Businesses with 49 or fewer full‐time employees will still be exempt from Obamacare penalties, and so
are part‐time employees working 29 hours or less per week.
3. Highest Rate Increases, since Obamacare went into effect.
One of the goals of “Affordable Care Act” is to make health insurance “affordable” for as many
Americans as possible. However in 2016, there will be some drastic premium increases. In June the
federal government released data from health insurance companies across the U.S. that were
requesting double‐digit rate increases in premiums. According to data compiled by the Washington
Examiner, which took a closer look at 37 states and Washington D.C., the number of policies with
double‐digit rate increases nearly doubled to 231 in 2016 from 121 requests in 2015. Under Obamacare
any double‐digit premium rate increases need to be explained in detail to a state’s Office of the
Insurance Commissioner for justification.
QUALIFYING (COMPLIANT) COVERAGE
“Qualifying coverage includes coverage provided by your employer, health insurance you purchase in the Health Insurance Marketplace, most government‐sponsored coverage, and coverage you purchase directly from an insurance company. However, qualifying coverage does not include coverage that may provide limited benefits, such as coverage only for vision care or dental care, workers’ compensation, or coverage that only covers a specific disease or condition”. (IRS.gov website) 2016 plans and prices will be available for preview the third week of October, 2015.

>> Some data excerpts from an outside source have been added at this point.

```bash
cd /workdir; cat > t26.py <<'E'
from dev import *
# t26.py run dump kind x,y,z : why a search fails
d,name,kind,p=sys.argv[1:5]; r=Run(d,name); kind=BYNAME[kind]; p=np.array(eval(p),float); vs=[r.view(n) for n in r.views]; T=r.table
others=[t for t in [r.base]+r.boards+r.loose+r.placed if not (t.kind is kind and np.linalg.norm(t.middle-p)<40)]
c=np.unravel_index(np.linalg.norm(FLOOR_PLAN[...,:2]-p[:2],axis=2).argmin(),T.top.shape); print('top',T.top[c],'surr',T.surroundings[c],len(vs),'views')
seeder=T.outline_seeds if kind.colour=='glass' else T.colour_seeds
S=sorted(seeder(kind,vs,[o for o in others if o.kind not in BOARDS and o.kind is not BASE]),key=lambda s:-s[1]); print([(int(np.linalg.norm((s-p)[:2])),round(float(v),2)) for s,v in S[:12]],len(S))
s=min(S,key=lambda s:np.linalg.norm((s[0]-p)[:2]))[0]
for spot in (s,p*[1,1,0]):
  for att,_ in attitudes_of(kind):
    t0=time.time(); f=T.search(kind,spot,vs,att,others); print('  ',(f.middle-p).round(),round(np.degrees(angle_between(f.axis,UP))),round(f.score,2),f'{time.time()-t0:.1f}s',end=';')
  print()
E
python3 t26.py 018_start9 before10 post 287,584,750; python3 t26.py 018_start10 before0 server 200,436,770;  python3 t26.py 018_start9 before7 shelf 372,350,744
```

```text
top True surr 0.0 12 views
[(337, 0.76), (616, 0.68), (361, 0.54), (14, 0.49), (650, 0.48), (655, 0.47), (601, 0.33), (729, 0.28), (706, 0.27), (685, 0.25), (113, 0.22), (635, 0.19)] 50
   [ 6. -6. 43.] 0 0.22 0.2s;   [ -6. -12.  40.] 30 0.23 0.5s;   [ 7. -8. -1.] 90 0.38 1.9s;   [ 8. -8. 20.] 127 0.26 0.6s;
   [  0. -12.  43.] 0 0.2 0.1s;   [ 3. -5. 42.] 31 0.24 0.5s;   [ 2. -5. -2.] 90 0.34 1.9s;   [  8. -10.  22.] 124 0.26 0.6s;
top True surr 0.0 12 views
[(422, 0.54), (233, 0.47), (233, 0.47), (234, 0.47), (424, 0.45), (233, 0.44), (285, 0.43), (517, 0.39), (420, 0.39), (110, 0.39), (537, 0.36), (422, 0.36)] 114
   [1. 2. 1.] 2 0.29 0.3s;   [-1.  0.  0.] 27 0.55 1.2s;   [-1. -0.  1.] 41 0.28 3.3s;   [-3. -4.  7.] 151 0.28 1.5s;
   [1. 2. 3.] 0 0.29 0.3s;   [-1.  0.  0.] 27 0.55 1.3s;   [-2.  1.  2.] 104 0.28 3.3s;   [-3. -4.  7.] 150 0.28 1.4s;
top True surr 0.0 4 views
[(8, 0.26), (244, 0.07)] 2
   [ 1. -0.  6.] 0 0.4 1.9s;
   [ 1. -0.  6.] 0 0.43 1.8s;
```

IMPORTANT DATES FOR 2016 Enrollment:
November 1, 2015: Open Enrollment starts — first day you can enroll in a 2016 Marketplace plan. Coverage can start as soon as January 1, 2016.
December 15, 2015: Last day to enroll in or change plans for new coverage to start January 1, 2016.
January 1, 2016: 2016 coverage starts for those who enroll or change plans by December 15.
January 15, 2016: Last day to enroll in or change plans for new coverage to start February 1,
2016.
January 31, 2016: 2016 Open Enrollment ends. Enrollments or changes between January 16 and
January 31 take effect March 1, 2016.
RECOMMENDATIONS
‐ Do your homework before open enrollment starts November 1st 2015.
‐ Contact your accountant to discuss your personal tax situation and possible penalties, or exemptions.
‐ Speak to a professional insurance broker about your health insurance needs and what your options
are.
To summarize, 2016 seems to be the first year where we discover exactly how “affordable” the
“Affordable Care Act” really is. One prevailing fear among insurance companies and medical providers is
that consumers will be so strained by the cost of premiums that they may not be able to afford the
actual premiums and the out‐of‐pocket costs (deductibles, co‐insurance) required by the plan.
AND REMEMBER! ‐It’s always better to have some coverage than none at all!